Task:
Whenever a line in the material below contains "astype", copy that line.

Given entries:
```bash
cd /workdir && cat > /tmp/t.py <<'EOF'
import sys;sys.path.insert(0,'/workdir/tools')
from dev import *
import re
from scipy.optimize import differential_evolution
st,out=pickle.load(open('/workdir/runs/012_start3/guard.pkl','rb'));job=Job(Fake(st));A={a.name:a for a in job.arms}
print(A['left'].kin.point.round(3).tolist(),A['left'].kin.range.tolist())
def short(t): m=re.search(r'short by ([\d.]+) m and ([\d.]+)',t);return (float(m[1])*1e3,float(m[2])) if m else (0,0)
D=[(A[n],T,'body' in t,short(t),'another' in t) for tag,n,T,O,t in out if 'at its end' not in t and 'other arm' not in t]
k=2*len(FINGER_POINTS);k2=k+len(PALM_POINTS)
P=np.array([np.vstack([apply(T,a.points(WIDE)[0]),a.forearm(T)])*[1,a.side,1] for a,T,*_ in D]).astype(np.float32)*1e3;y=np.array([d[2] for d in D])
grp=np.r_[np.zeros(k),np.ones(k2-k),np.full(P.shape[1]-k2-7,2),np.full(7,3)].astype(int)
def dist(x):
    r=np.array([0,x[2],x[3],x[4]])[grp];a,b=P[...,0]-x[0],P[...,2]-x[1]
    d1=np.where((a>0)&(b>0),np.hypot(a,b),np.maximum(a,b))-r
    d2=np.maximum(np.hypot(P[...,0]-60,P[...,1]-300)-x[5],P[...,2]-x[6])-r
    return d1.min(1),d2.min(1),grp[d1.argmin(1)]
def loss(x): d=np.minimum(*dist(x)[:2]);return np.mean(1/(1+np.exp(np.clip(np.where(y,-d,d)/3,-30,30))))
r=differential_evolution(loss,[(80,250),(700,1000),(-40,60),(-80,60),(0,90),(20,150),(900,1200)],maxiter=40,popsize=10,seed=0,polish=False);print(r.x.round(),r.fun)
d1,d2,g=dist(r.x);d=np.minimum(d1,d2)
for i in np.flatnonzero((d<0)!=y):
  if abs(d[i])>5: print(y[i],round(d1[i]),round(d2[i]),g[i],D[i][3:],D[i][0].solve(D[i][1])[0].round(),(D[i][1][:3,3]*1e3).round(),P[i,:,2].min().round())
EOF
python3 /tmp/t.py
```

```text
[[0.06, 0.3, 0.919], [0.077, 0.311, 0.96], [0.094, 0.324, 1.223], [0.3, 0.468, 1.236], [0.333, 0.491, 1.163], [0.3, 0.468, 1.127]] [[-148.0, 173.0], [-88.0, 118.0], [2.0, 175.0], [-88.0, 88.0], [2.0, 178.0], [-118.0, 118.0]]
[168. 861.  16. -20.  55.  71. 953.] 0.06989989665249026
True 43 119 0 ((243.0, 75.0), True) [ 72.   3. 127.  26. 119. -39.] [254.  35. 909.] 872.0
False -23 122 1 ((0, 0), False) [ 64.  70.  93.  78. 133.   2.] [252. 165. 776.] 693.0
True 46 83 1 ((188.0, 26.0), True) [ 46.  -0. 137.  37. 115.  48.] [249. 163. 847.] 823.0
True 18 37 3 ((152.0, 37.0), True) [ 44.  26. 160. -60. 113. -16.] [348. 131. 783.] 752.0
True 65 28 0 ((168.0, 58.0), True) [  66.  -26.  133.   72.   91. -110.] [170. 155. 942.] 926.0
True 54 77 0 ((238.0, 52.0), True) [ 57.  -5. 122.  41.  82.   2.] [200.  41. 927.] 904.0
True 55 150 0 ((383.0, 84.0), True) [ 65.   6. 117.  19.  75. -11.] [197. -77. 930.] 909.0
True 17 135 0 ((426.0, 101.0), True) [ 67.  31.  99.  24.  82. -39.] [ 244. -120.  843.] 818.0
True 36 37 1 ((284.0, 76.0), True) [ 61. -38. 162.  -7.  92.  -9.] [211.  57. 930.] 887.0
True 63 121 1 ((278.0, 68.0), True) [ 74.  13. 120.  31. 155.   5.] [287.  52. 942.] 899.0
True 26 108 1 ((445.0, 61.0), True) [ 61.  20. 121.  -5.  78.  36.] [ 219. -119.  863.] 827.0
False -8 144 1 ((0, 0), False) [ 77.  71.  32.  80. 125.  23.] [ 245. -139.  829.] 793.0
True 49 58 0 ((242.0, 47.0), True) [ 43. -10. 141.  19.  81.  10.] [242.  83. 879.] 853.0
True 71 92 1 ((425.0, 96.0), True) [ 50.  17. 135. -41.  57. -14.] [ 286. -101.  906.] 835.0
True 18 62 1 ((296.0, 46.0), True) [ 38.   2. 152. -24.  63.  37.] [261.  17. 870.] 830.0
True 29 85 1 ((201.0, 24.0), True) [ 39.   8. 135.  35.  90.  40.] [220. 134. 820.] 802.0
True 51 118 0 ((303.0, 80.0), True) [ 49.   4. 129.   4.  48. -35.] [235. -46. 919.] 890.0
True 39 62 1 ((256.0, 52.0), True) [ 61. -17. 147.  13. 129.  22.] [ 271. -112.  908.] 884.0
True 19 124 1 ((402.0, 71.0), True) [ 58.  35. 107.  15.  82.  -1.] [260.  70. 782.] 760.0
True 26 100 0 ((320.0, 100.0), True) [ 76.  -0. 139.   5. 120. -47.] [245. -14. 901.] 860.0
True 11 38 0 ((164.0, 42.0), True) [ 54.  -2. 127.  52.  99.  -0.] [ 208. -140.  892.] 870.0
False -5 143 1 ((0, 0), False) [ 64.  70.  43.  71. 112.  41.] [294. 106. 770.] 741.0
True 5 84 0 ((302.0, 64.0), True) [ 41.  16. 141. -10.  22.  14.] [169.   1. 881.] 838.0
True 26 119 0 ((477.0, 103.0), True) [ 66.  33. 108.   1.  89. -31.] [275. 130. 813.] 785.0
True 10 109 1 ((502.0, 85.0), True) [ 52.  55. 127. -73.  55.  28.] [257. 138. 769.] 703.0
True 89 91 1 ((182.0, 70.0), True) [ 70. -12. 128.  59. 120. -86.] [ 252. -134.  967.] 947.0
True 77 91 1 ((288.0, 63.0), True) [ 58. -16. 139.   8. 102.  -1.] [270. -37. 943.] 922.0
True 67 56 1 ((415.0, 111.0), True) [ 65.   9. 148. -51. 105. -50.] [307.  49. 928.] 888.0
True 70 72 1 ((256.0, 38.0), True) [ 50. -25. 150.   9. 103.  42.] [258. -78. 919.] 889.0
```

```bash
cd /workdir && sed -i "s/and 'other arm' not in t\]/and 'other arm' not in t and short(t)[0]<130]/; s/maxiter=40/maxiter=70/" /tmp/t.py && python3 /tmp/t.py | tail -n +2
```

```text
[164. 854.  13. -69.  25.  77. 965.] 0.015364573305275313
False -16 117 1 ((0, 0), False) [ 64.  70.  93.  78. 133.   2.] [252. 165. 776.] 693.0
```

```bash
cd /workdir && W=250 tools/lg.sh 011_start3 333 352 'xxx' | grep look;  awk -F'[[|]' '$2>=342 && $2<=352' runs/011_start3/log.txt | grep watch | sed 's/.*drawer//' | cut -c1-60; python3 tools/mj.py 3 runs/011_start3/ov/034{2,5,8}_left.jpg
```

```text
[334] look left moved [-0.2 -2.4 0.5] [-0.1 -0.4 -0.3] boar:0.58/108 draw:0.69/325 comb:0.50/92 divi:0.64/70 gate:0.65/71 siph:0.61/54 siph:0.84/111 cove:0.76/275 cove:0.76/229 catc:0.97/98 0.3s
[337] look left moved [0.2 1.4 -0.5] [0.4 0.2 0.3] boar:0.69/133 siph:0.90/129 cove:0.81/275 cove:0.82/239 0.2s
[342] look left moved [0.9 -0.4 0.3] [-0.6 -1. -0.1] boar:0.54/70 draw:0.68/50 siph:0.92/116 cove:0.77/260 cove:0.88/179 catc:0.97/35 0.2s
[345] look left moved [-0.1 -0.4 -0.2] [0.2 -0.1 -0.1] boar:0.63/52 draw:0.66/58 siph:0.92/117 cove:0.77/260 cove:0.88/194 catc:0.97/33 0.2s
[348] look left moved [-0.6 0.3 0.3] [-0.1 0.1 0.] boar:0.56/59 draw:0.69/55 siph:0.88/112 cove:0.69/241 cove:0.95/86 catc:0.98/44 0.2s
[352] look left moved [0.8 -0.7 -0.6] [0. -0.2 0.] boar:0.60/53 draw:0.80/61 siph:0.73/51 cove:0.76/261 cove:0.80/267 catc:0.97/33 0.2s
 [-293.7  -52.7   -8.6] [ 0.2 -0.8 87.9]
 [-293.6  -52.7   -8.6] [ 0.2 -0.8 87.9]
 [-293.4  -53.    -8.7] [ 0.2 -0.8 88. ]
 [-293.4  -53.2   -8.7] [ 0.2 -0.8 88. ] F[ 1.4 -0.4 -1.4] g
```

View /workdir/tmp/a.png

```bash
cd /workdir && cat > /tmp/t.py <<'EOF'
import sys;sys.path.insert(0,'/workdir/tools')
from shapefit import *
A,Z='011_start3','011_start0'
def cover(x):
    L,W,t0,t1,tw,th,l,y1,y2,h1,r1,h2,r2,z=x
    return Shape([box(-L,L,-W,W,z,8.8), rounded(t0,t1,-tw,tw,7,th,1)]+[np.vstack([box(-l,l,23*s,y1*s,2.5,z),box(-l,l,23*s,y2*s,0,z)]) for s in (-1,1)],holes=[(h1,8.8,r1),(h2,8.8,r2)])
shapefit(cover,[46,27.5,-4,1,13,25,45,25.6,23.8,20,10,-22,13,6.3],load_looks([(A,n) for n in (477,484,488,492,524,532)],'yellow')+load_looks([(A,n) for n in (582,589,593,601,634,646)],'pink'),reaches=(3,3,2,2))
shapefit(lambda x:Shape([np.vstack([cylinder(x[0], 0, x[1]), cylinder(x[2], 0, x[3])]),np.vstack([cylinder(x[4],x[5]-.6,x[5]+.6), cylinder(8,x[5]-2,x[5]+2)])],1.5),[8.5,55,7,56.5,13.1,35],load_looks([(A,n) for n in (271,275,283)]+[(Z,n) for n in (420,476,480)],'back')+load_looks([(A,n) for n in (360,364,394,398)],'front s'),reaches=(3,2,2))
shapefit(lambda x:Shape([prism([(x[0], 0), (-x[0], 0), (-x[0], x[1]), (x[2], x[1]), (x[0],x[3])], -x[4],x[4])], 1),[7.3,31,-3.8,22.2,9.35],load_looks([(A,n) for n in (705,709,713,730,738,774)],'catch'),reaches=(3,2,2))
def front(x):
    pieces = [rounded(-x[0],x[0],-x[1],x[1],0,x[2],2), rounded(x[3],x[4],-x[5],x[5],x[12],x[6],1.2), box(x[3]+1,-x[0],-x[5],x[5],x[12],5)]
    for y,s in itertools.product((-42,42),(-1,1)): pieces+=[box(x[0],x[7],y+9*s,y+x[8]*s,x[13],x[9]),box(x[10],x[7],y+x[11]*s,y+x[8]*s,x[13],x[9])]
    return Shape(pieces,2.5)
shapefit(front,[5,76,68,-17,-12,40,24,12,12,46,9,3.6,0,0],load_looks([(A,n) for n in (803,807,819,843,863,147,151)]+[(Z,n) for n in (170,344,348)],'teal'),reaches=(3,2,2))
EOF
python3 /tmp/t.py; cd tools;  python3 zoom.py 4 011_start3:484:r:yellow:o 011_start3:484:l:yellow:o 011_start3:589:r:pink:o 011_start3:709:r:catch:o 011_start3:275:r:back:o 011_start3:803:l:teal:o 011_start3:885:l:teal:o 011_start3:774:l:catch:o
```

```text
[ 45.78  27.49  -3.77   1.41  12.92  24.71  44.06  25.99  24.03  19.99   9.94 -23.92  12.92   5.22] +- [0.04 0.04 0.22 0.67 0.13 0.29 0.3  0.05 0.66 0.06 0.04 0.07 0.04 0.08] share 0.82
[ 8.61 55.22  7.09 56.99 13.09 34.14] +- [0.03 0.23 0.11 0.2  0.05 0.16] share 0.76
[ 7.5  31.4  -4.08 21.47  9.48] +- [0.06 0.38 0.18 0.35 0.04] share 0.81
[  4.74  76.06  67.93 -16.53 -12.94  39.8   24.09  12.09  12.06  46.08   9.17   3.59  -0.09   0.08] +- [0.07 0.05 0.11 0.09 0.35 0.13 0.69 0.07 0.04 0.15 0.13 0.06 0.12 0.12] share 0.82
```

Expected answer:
P=np.array([np.vstack([apply(T,a.points(WIDE)[0]),a.forearm(T)])*[1,a.side,1] for a,T,*_ in D]).astype(np.float32)*1e3;y=np.array([d[2] for d in D])
grp=np.r_[np.zeros(k),np.ones(k2-k),np.full(P.shape[1]-k2-7,2),np.full(7,3)].astype(int)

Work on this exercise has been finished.